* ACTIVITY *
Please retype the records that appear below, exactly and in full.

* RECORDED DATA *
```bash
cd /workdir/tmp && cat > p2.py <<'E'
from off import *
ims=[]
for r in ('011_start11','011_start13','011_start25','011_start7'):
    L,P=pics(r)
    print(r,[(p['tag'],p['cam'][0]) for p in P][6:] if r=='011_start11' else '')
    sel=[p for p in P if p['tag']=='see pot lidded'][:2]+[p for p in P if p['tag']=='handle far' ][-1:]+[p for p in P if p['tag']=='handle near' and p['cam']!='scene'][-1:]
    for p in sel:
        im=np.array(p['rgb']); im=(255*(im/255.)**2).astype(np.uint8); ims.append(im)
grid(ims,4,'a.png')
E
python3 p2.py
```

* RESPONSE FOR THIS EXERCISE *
```bash
cd /workdir/tmp && cat > p2.py <<'E'
from off import *
ims=[]
for r in ('011_start11','011_start13','011_start25','011_start7'):
    L,P=pics(r)
    print(r,[(p['tag'],p['cam'][0]) for p in P][6:] if r=='011_start11' else '')
    sel=[p for p in P if p['tag']=='see pot lidded'][:2]+[p for p in P if p['tag']=='handle far' ][-1:]+[p for p in P if p['tag']=='handle near' and p['cam']!='scene'][-1:]
    for p in sel:
        im=np.array(p['rgb']); im=(255*(im/255.)**2).astype(np.uint8); ims.append(im)
grid(ims,4,'a.png')
E
python3 p2.py
```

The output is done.